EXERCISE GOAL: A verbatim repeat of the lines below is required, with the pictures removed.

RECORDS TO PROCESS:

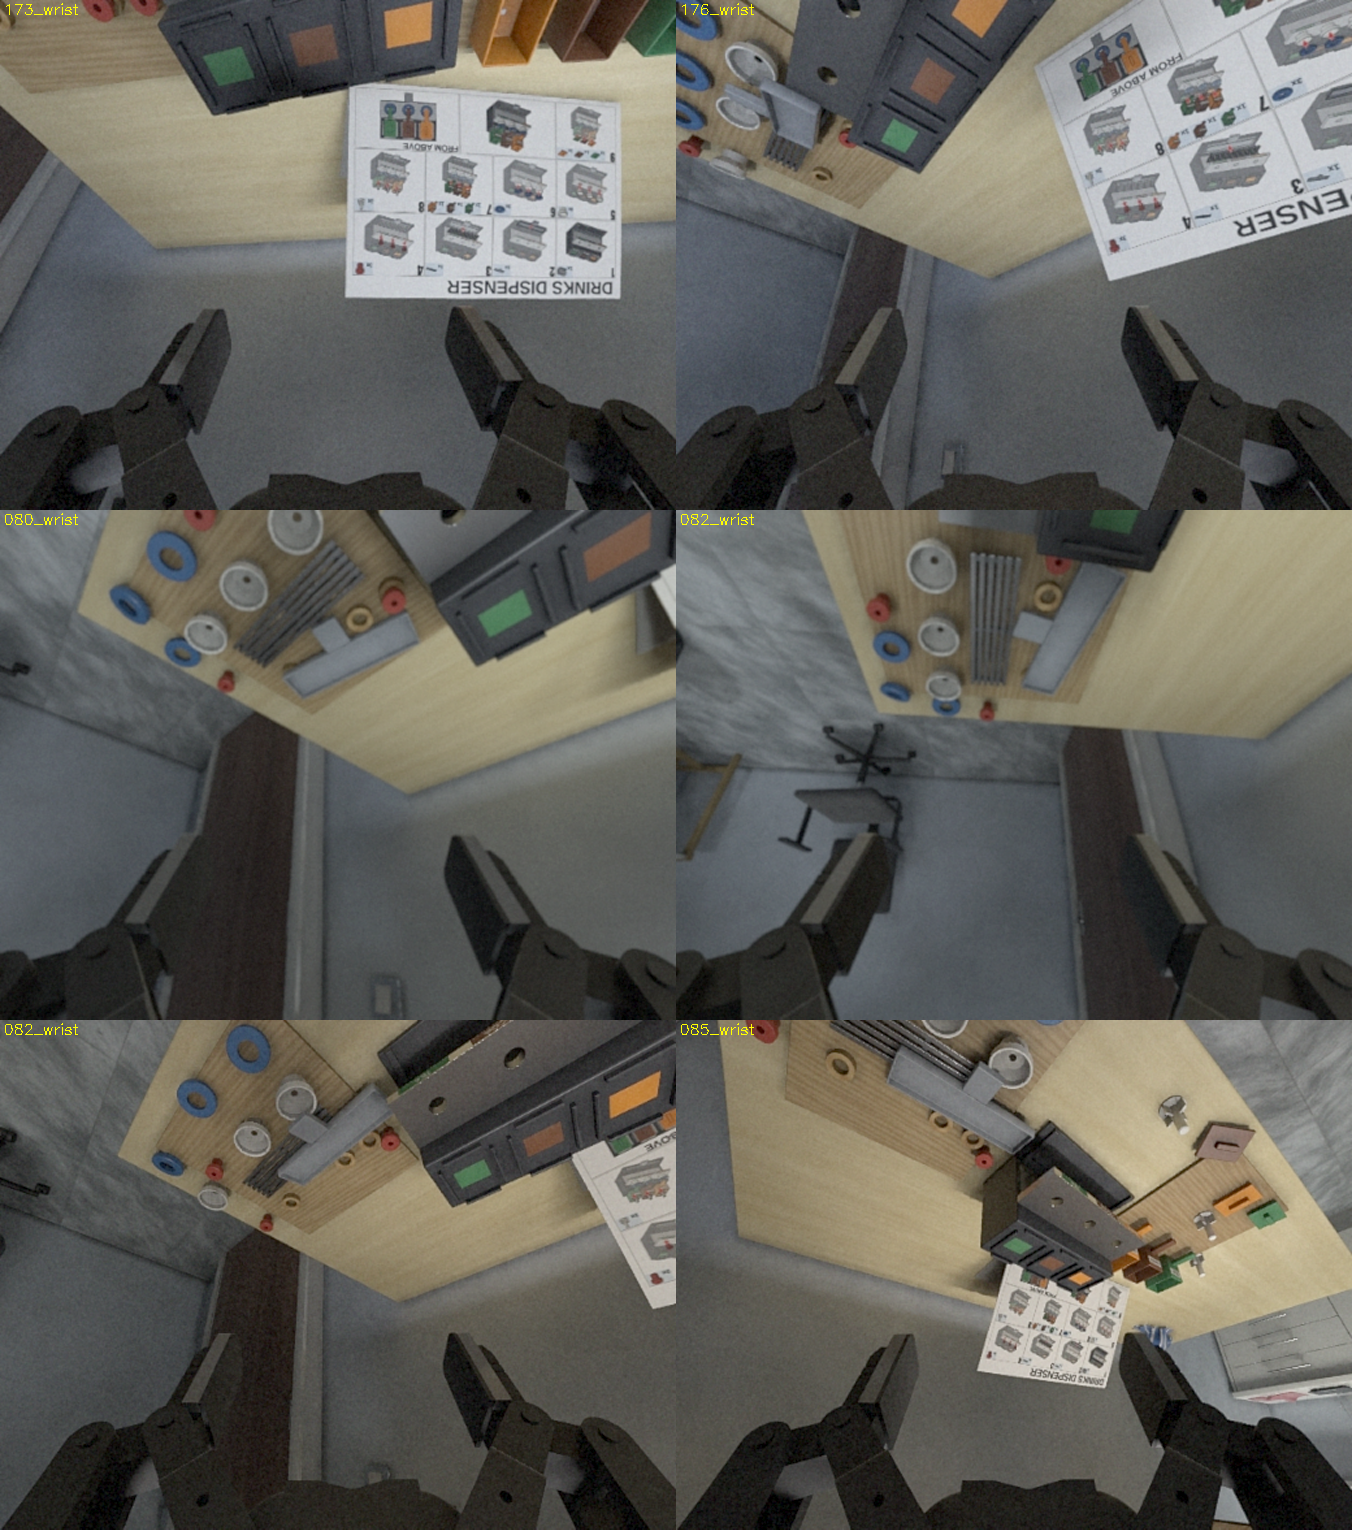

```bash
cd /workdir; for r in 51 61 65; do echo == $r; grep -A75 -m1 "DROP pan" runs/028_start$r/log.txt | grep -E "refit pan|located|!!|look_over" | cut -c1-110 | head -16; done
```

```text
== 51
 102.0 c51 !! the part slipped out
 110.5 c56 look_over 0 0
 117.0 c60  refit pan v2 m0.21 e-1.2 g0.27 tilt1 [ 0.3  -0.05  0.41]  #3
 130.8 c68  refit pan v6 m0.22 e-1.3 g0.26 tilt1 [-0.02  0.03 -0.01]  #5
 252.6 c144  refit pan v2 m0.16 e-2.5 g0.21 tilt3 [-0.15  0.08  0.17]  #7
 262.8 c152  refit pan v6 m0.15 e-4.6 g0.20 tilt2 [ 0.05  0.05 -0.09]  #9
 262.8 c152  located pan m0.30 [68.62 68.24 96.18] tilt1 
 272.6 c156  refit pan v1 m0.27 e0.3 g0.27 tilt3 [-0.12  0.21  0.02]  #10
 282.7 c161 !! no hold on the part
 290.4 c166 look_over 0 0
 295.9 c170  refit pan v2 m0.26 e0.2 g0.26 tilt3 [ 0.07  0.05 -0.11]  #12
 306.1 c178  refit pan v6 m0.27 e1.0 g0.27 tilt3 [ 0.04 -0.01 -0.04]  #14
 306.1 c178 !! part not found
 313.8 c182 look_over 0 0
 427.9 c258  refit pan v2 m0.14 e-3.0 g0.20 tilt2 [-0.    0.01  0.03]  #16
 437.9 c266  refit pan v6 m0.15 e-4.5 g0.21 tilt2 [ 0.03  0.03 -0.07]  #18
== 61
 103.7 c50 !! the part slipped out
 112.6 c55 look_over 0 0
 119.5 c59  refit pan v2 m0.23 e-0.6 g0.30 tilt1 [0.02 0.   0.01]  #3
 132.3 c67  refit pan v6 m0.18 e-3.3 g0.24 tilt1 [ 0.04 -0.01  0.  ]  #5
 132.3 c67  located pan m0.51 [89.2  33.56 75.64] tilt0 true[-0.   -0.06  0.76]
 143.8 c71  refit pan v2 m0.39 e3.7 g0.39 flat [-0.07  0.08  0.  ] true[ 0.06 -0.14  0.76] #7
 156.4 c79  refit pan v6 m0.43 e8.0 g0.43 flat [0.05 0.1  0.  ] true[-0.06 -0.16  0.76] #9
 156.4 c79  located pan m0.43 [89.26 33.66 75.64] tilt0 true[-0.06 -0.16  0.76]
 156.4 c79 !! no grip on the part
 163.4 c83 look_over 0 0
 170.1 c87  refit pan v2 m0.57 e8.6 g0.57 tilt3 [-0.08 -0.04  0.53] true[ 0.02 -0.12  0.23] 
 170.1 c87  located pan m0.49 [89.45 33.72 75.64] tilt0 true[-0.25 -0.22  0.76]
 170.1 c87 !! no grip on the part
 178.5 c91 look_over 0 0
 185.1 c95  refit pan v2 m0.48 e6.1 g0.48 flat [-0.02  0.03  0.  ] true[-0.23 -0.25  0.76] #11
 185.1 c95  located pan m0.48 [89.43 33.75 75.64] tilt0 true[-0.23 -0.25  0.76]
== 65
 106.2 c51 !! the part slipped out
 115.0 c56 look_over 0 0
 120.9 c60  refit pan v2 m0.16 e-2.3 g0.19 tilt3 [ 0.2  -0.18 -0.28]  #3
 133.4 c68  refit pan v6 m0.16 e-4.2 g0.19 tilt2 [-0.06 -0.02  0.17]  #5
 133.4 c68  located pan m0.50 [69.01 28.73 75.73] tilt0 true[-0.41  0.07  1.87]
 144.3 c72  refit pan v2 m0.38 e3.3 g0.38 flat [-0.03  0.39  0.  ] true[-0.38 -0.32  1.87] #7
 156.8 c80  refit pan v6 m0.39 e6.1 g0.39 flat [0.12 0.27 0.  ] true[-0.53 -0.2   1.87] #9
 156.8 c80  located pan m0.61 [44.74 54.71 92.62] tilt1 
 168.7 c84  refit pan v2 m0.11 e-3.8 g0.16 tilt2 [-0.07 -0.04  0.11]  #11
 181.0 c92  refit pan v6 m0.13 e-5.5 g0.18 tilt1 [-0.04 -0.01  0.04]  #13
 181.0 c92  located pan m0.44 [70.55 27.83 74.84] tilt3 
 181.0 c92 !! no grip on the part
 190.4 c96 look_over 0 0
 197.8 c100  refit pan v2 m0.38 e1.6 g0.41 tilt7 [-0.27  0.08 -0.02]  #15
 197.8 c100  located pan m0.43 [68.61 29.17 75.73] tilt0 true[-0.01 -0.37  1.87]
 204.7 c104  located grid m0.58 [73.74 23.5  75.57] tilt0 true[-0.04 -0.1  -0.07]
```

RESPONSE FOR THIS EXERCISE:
```bash
cd /workdir; for r in 51 61 65; do echo == $r; grep -A75 -m1 "DROP pan" runs/028_start$r/log.txt | grep -E "refit pan|located|!!|look_over" | cut -c1-110 | head -16; done
```

```text
== 51
 102.0 c51 !! the part slipped out
 110.5 c56 look_over 0 0
 117.0 c60  refit pan v2 m0.21 e-1.2 g0.27 tilt1 [ 0.3  -0.05  0.41]  #3
 130.8 c68  refit pan v6 m0.22 e-1.3 g0.26 tilt1 [-0.02  0.03 -0.01]  #5
 252.6 c144  refit pan v2 m0.16 e-2.5 g0.21 tilt3 [-0.15  0.08  0.17]  #7
 262.8 c152  refit pan v6 m0.15 e-4.6 g0.20 tilt2 [ 0.05  0.05 -0.09]  #9
 262.8 c152  located pan m0.30 [68.62 68.24 96.18] tilt1 
 272.6 c156  refit pan v1 m0.27 e0.3 g0.27 tilt3 [-0.12  0.21  0.02]  #10
 282.7 c161 !! no hold on the part
 290.4 c166 look_over 0 0
 295.9 c170  refit pan v2 m0.26 e0.2 g0.26 tilt3 [ 0.07  0.05 -0.11]  #12
 306.1 c178  refit pan v6 m0.27 e1.0 g0.27 tilt3 [ 0.04 -0.01 -0.04]  #14
 306.1 c178 !! part not found
 313.8 c182 look_over 0 0
 427.9 c258  refit pan v2 m0.14 e-3.0 g0.20 tilt2 [-0.    0.01  0.03]  #16
 437.9 c266  refit pan v6 m0.15 e-4.5 g0.21 tilt2 [ 0.03  0.03 -0.07]  #18
== 61
 103.7 c50 !! the part slipped out
 112.6 c55 look_over 0 0
 119.5 c59  refit pan v2 m0.23 e-0.6 g0.30 tilt1 [0.02 0.   0.01]  #3
 132.3 c67  refit pan v6 m0.18 e-3.3 g0.24 tilt1 [ 0.04 -0.01  0.  ]  #5
 132.3 c67  located pan m0.51 [89.2  33.56 75.64] tilt0 true[-0.   -0.06  0.76]
 143.8 c71  refit pan v2 m0.39 e3.7 g0.39 flat [-0.07  0.08  0.  ] true[ 0.06 -0.14  0.76] #7
 156.4 c79  refit pan v6 m0.43 e8.0 g0.43 flat [0.05 0.1  0.  ] true[-0.06 -0.16  0.76] #9
 156.4 c79  located pan m0.43 [89.26 33.66 75.64] tilt0 true[-0.06 -0.16  0.76]
 156.4 c79 !! no grip on the part
 163.4 c83 look_over 0 0
 170.1 c87  refit pan v2 m0.57 e8.6 g0.57 tilt3 [-0.08 -0.04  0.53] true[ 0.02 -0.12  0.23] 
 170.1 c87  located pan m0.49 [89.45 33.72 75.64] tilt0 true[-0.25 -0.22  0.76]
 170.1 c87 !! no grip on the part
 178.5 c91 look_over 0 0
 185.1 c95  refit pan v2 m0.48 e6.1 g0.48 flat [-0.02  0.03  0.  ] true[-0.23 -0.25  0.76] #11
 185.1 c95  located pan m0.48 [89.43 33.75 75.64] tilt0 true[-0.23 -0.25  0.76]
== 65
 106.2 c51 !! the part slipped out
 115.0 c56 look_over 0 0
 120.9 c60  refit pan v2 m0.16 e-2.3 g0.19 tilt3 [ 0.2  -0.18 -0.28]  #3
 133.4 c68  refit pan v6 m0.16 e-4.2 g0.19 tilt2 [-0.06 -0.02  0.17]  #5
 133.4 c68  located pan m0.50 [69.01 28.73 75.73] tilt0 true[-0.41  0.07  1.87]
 144.3 c72  refit pan v2 m0.38 e3.3 g0.38 flat [-0.03  0.39  0.  ] true[-0.38 -0.32  1.87] #7
 156.8 c80  refit pan v6 m0.39 e6.1 g0.39 flat [0.12 0.27 0.  ] true[-0.53 -0.2   1.87] #9
 156.8 c80  located pan m0.61 [44.74 54.71 92.62] tilt1 
 168.7 c84  refit pan v2 m0.11 e-3.8 g0.16 tilt2 [-0.07 -0.04  0.11]  #11
 181.0 c92  refit pan v6 m0.13 e-5.5 g0.18 tilt1 [-0.04 -0.01  0.04]  #13
 181.0 c92  located pan m0.44 [70.55 27.83 74.84] tilt3 
 181.0 c92 !! no grip on the part
 190.4 c96 look_over 0 0
 197.8 c100  refit pan v2 m0.38 e1.6 g0.41 tilt7 [-0.27  0.08 -0.02]  #15
 197.8 c100  located pan m0.43 [68.61 29.17 75.73] tilt0 true[-0.01 -0.37  1.87]
 204.7 c104  located grid m0.58 [73.74 23.5  75.57] tilt0 true[-0.04 -0.1  -0.07]
```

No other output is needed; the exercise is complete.